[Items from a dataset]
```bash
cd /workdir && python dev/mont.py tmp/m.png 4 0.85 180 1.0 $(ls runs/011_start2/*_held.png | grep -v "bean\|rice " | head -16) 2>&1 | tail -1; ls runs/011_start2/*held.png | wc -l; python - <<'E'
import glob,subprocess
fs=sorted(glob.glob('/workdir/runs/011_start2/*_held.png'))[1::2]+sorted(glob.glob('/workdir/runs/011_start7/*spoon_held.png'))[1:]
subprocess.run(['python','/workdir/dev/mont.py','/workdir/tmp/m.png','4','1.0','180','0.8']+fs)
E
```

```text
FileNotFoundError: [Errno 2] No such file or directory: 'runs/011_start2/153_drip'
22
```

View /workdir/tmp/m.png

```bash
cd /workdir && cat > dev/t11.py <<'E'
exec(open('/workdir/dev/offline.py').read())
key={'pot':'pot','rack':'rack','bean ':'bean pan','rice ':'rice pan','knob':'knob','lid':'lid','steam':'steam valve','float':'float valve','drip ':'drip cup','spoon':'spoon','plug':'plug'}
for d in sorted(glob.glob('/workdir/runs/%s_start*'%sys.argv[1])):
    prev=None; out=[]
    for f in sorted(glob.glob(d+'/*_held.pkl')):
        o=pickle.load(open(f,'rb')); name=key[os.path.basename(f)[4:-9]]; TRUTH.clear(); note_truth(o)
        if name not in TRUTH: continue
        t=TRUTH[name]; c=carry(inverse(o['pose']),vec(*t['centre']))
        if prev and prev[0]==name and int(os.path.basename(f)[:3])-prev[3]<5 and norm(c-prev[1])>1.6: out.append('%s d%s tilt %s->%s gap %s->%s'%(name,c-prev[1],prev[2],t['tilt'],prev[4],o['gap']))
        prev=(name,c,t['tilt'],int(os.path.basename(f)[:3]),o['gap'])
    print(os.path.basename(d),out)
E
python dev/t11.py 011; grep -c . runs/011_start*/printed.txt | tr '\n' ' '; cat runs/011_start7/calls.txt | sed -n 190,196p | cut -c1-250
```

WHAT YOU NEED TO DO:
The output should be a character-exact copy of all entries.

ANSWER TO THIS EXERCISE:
```bash
cd /workdir && python dev/mont.py tmp/m.png 4 0.85 180 1.0 $(ls runs/011_start2/*_held.png | grep -v "bean\|rice " | head -16) 2>&1 | tail -1; ls runs/011_start2/*held.png | wc -l; python - <<'E'
import glob,subprocess
fs=sorted(glob.glob('/workdir/runs/011_start2/*_held.png'))[1::2]+sorted(glob.glob('/workdir/runs/011_start7/*spoon_held.png'))[1:]
subprocess.run(['python','/workdir/dev/mont.py','/workdir/tmp/m.png','4','1.0','180','0.8']+fs)
E
```

```text
FileNotFoundError: [Errno 2] No such file or directory: 'runs/011_start2/153_drip'
22
```

View /workdir/tmp/m.png

```bash
cd /workdir && cat > dev/t11.py <<'E'
exec(open('/workdir/dev/offline.py').read())
key={'pot':'pot','rack':'rack','bean ':'bean pan','rice ':'rice pan','knob':'knob','lid':'lid','steam':'steam valve','float':'float valve','drip ':'drip cup','spoon':'spoon','plug':'plug'}
for d in sorted(glob.glob('/workdir/runs/%s_start*'%sys.argv[1])):
    prev=None; out=[]
    for f in sorted(glob.glob(d+'/*_held.pkl')):
        o=pickle.load(open(f,'rb')); name=key[os.path.basename(f)[4:-9]]; TRUTH.clear(); note_truth(o)
        if name not in TRUTH: continue
        t=TRUTH[name]; c=carry(inverse(o['pose']),vec(*t['centre']))
        if prev and prev[0]==name and int(os.path.basename(f)[:3])-prev[3]<5 and norm(c-prev[1])>1.6: out.append('%s d%s tilt %s->%s gap %s->%s'%(name,c-prev[1],prev[2],t['tilt'],prev[4],o['gap']))
        prev=(name,c,t['tilt'],int(os.path.basename(f)[:3]),o['gap'])
    print(os.path.basename(d),out)
E
python dev/t11.py 011; grep -c . runs/011_start*/printed.txt | tr '\n' ' '; cat runs/011_start7/calls.txt | sed -n 190,196p | cut -c1-250
```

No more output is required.